Il a sa part dans la débâcle. Moi j’en ai ma claque du loustic. L’éternel stagiaire de l’Elysée nous admoneste, fait les gros yeux, nous regarde en face, nous associe au ratage de Bibi, partage en seigneur un loupé grandiose, offre aux gueux l’insuccès d’un bon vouloir : donner la parole au peuple infantile, telle une reine jetant des brioches aux manants. A l’école, l’insolent élève objecterait au maître qui le chapitre pour son zéro à la dictée : « J’ai ma part ». Mais avec un regard circulaire sur la classe entière. Le garnement du Nouvel An collectivise ses insuffisances d’orthographe et d’orthodoxe gouvernance en désignant du menton ses voisins de pupitre. J’ai horreur des ses frôlements d’épiderme, de son obsession tactile qui va de la caresse d’une pommette à la bourrade dans le dos. On n’a pas fait la guerre ensemble. Pas encore. Dans un naufrage, dans le canot de sauvetage, je l’imagine forcer sur les papouilles qui mouillent, s’égarer à des privautés, des gestes déplacés, et basculer un compagnon d’infortune dans l’eau d’une vague avec un rictus enfantin de requin. Il nous embringue durablement dans la connerie, se défausse de ses lubies et gamineries, jouit d’un nombril de petit dandy, de petit marquis de Picardie. Bref, il pousse un peuple, une nation, à la flotte, saute à pieds joints sur le radeau, droit dans ses petites bottes, et sans destination. Nous sommes floués par l’homme flou. Il se fiche comme d’une guigne de nos sous, les disperse aux quatre vents, s’assied sur le tas de dettes qu’il appelle l’Etat, l’évacue même du petit boniment de la Saint Sylvestre.
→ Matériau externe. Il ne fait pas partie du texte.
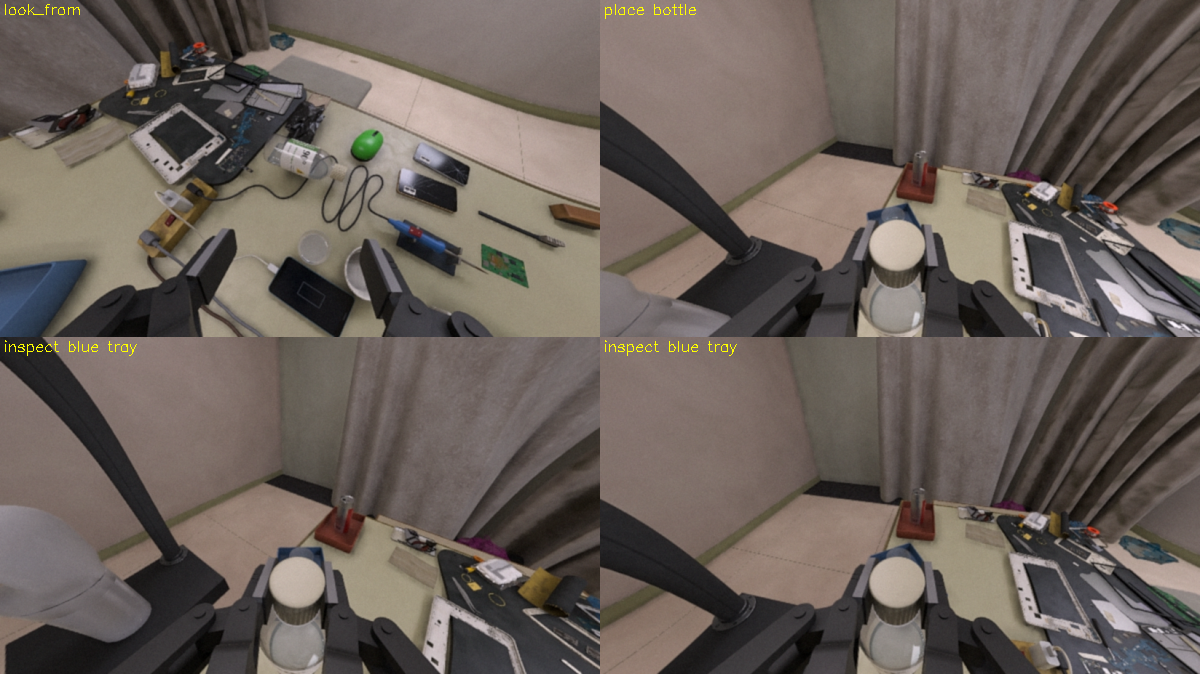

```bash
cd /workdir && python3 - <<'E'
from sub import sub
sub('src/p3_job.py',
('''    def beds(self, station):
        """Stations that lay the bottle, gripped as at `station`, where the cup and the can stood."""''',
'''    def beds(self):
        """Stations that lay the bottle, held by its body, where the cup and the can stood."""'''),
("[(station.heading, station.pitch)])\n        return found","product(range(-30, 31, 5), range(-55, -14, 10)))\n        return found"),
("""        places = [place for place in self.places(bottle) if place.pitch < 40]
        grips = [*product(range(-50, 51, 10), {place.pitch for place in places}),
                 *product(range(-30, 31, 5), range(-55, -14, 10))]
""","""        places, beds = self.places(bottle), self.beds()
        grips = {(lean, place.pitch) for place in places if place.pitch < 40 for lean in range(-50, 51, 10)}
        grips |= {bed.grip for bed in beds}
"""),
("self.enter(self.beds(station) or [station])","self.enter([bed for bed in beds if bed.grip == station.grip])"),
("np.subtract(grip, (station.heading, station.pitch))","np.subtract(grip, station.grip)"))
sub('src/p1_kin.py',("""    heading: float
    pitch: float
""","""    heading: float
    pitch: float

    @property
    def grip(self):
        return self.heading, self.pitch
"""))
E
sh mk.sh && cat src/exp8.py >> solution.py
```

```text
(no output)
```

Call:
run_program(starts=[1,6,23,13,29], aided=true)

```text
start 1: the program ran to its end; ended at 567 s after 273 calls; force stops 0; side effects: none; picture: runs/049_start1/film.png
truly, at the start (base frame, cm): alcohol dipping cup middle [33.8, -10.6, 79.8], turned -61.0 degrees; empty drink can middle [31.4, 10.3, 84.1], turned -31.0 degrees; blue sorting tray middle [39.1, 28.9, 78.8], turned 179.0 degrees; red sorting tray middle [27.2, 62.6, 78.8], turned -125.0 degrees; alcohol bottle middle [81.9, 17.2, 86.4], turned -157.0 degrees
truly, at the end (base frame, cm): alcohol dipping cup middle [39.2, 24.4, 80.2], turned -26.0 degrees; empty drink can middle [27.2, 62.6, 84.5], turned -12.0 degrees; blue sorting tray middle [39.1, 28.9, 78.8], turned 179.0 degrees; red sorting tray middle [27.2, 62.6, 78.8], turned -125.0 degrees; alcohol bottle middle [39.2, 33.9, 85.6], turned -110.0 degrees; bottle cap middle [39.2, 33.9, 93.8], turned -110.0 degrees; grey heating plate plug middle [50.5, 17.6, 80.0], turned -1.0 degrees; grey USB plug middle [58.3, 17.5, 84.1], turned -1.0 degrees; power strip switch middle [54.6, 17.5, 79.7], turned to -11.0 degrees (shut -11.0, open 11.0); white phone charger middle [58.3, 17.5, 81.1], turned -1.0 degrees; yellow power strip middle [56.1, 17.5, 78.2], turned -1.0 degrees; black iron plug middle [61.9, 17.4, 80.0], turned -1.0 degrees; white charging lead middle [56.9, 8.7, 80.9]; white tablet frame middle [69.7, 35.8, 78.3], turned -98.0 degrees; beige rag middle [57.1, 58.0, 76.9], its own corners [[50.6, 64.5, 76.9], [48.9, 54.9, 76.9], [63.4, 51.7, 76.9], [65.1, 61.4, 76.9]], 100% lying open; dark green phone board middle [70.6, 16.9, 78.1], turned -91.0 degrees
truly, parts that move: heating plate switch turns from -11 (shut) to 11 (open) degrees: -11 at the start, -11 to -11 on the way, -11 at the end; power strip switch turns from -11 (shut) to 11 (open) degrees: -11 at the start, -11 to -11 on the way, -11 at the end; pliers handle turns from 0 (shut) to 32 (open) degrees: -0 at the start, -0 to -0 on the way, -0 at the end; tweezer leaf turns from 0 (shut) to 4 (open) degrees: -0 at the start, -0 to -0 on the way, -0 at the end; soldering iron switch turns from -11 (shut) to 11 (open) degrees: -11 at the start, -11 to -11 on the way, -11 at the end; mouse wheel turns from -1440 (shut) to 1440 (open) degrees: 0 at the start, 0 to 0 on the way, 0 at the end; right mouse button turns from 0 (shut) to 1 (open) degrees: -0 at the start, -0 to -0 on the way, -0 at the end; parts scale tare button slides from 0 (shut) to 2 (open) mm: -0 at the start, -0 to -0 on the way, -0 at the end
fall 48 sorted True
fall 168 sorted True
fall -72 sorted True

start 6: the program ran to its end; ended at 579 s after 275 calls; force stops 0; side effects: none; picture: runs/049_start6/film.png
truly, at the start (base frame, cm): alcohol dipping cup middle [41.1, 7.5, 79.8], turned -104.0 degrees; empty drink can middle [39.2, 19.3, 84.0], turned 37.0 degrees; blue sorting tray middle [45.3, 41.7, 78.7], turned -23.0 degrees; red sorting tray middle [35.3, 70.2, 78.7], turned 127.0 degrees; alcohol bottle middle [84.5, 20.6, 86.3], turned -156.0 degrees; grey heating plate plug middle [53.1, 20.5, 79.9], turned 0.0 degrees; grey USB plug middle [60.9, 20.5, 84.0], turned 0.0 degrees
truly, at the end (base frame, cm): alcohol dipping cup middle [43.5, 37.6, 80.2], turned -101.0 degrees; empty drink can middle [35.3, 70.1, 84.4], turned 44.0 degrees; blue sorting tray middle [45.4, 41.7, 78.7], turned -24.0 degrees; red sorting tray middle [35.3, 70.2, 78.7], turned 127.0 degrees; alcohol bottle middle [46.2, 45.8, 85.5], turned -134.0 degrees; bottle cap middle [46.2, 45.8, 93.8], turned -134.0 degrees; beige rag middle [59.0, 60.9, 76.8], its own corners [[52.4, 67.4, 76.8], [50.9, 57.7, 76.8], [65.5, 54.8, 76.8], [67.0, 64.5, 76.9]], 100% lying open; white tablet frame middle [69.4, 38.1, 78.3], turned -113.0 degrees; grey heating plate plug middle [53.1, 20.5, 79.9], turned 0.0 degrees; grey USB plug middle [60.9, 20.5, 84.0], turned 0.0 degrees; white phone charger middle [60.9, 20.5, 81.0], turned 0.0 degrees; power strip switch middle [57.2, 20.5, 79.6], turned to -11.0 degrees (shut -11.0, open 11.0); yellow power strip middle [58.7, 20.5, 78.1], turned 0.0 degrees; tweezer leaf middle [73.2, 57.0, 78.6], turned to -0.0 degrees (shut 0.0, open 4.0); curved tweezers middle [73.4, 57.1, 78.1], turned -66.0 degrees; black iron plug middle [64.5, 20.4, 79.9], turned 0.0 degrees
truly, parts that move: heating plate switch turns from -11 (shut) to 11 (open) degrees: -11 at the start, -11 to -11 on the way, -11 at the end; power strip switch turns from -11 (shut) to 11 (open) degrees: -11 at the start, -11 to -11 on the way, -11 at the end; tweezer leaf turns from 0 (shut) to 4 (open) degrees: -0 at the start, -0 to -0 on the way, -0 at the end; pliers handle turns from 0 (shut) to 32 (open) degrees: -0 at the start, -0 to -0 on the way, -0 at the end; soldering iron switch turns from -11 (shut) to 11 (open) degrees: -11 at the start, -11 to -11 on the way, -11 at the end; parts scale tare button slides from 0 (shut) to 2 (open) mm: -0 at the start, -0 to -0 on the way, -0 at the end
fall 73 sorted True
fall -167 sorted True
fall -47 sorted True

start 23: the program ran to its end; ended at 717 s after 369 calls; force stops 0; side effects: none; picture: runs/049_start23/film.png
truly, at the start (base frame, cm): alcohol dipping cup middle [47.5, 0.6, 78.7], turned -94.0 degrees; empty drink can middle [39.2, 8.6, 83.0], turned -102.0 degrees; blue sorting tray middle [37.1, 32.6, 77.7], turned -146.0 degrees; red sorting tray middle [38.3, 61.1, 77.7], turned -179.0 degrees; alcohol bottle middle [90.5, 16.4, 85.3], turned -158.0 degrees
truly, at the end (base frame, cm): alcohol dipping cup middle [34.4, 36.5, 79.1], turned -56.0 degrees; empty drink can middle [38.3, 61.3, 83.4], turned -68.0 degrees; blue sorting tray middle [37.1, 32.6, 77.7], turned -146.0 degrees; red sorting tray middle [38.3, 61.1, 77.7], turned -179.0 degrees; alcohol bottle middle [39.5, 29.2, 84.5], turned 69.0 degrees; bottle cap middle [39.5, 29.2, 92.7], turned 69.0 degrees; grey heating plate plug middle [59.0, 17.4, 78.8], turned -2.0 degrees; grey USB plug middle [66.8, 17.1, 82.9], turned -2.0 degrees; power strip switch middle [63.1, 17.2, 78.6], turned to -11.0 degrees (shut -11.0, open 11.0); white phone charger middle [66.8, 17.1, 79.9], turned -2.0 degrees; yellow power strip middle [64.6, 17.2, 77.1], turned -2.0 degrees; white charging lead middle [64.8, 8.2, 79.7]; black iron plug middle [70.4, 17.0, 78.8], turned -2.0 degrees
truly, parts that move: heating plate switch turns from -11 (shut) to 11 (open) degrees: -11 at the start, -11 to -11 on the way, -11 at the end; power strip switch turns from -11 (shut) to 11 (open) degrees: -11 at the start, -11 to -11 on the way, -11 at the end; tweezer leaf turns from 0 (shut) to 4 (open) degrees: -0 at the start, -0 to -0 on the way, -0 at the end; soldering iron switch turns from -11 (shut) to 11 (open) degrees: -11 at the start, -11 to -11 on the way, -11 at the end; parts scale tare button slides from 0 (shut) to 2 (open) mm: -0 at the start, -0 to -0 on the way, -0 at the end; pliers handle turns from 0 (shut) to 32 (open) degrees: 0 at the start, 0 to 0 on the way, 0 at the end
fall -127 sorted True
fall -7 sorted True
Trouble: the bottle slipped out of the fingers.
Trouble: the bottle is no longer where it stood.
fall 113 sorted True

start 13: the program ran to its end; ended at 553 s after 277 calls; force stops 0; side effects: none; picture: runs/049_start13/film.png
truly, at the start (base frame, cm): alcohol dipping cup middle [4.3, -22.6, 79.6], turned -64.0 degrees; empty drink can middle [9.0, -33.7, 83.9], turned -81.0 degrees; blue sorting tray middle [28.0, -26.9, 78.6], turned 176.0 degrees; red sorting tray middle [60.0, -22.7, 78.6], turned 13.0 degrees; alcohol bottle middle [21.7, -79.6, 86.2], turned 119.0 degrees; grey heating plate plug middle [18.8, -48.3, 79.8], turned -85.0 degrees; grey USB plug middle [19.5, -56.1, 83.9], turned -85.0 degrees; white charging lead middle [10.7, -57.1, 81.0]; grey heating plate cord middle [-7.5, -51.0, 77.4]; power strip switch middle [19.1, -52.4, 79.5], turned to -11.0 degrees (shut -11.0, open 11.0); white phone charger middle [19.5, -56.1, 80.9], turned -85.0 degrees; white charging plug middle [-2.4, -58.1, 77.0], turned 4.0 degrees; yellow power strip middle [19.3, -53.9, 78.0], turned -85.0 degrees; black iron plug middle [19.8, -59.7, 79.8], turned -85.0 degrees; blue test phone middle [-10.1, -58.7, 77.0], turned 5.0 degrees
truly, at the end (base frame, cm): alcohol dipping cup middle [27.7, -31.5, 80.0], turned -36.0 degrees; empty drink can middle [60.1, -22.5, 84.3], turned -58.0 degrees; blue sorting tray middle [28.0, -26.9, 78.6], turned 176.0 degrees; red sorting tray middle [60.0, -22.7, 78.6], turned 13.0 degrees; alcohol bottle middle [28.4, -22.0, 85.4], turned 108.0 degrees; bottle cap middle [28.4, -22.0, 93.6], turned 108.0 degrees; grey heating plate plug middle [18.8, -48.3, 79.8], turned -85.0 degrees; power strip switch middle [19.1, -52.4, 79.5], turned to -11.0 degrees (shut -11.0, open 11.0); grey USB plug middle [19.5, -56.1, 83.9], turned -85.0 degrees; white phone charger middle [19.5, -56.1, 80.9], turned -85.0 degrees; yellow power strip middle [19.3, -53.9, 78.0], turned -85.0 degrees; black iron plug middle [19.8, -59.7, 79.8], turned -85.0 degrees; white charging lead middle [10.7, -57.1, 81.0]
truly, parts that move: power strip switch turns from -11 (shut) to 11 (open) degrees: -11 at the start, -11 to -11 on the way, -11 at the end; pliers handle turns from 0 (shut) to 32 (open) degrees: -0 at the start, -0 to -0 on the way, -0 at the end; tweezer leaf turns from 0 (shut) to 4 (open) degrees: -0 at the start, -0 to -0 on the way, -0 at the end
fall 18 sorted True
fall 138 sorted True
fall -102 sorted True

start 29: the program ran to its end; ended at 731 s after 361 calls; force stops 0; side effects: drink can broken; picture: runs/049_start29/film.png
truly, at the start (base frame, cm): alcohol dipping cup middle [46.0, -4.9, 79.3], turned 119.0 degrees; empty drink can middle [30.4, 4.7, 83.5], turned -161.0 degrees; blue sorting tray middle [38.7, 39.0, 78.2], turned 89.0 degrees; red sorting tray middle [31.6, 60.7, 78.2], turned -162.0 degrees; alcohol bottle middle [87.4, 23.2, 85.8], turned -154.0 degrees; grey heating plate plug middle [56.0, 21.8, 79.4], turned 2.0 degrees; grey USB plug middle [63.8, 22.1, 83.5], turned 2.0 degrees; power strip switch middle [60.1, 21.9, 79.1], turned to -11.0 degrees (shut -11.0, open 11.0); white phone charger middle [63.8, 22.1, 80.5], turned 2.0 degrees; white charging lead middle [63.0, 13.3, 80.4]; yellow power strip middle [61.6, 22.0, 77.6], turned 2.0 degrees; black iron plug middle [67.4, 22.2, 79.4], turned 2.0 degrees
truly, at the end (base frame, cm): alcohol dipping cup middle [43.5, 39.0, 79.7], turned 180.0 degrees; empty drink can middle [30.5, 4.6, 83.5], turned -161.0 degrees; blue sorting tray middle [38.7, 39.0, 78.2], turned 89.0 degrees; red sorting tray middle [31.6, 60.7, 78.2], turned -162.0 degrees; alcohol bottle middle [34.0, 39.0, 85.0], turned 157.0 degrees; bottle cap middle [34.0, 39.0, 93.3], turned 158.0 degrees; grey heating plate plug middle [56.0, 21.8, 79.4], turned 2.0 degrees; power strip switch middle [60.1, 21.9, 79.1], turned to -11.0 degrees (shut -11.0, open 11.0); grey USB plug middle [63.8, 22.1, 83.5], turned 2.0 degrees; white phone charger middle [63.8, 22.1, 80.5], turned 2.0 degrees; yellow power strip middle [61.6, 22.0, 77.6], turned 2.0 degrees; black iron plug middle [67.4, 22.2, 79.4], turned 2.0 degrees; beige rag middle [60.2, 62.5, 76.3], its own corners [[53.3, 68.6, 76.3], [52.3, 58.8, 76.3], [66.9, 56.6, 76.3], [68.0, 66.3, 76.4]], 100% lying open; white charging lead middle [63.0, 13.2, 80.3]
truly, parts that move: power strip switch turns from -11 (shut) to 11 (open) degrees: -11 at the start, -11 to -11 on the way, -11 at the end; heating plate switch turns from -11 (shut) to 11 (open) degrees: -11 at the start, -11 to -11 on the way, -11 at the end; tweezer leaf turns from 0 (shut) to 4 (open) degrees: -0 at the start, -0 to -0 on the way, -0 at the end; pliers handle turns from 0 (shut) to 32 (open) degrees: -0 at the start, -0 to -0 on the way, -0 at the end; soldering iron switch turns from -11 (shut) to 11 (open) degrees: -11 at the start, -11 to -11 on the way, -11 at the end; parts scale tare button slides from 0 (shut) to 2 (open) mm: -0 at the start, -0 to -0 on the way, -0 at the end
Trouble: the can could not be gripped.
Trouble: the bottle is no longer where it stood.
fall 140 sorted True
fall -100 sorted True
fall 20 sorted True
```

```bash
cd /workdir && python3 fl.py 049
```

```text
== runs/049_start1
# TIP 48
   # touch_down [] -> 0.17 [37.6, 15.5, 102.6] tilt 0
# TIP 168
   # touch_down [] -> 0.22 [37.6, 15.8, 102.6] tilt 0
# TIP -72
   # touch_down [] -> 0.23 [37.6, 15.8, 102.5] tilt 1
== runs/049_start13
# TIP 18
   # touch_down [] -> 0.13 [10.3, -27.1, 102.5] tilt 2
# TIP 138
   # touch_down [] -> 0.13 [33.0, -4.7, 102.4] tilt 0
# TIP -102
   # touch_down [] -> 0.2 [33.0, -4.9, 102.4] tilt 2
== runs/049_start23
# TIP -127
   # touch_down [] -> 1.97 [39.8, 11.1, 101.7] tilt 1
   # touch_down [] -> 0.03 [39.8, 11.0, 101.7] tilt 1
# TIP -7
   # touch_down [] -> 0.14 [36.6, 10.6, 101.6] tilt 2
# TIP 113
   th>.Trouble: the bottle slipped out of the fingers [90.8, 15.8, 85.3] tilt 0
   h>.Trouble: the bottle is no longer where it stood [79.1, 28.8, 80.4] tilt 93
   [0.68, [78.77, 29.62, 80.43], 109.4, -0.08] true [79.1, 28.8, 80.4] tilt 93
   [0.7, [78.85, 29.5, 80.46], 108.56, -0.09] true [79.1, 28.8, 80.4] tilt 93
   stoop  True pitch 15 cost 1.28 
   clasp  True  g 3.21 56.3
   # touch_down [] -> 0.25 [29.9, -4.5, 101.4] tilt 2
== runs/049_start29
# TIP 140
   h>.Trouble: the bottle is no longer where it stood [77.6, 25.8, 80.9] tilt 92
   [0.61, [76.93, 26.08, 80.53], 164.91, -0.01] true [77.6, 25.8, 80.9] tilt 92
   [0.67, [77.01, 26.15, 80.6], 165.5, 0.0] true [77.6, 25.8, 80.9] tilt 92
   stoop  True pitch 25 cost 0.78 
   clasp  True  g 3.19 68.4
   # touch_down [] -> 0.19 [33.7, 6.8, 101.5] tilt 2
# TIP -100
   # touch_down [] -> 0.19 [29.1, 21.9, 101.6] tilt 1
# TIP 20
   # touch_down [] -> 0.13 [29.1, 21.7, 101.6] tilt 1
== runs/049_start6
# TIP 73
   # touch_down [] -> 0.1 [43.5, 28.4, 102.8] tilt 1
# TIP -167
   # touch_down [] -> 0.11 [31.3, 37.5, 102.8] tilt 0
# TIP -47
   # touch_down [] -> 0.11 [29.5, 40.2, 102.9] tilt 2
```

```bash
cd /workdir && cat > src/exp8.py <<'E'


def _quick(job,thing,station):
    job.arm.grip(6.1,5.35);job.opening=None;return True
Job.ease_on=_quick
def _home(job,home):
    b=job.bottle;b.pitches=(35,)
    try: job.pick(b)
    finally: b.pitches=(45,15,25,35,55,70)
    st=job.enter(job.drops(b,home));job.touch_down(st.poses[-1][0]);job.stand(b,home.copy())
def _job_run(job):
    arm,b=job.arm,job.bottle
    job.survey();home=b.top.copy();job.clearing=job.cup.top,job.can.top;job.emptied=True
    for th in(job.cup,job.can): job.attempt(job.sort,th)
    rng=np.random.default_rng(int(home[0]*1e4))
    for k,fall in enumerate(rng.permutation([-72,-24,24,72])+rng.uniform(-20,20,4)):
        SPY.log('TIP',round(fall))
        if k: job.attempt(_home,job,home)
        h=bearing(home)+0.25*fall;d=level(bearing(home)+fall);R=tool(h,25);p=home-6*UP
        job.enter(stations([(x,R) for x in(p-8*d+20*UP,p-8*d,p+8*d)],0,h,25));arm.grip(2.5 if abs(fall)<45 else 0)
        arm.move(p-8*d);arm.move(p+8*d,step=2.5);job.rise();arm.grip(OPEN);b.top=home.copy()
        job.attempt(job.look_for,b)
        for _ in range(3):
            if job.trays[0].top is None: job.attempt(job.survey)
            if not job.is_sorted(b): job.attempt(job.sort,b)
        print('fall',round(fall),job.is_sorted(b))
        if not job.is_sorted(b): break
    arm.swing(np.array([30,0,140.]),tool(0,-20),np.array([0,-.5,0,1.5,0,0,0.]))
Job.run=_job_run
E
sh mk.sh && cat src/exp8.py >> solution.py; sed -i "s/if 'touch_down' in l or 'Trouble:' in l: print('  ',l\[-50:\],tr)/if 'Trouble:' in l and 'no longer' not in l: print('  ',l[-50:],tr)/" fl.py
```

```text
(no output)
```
Il soigne une fantaisie, un bon plaisir de joueur de pipo, invite les gueux à « trancher », non pas sa tête mais sur du papier à en-tête, comme dans un grand débat, à renouer avec le temps béni de la parole décomplexée, inutile et bien rangée des cahiers de doléances sans enjeu ni consistance. Inutile d’essayer de patoiser le béarnais. Rien ne nous interdit en cette nouvelle année, s’il est vrai que 2025 est le carré de 45, de passer d’un à deux présidents et de quatre à cinq premiers ministres en douze mois. « Impossible n’est pas français ! » claironne l’excellente altesse franchouillarde.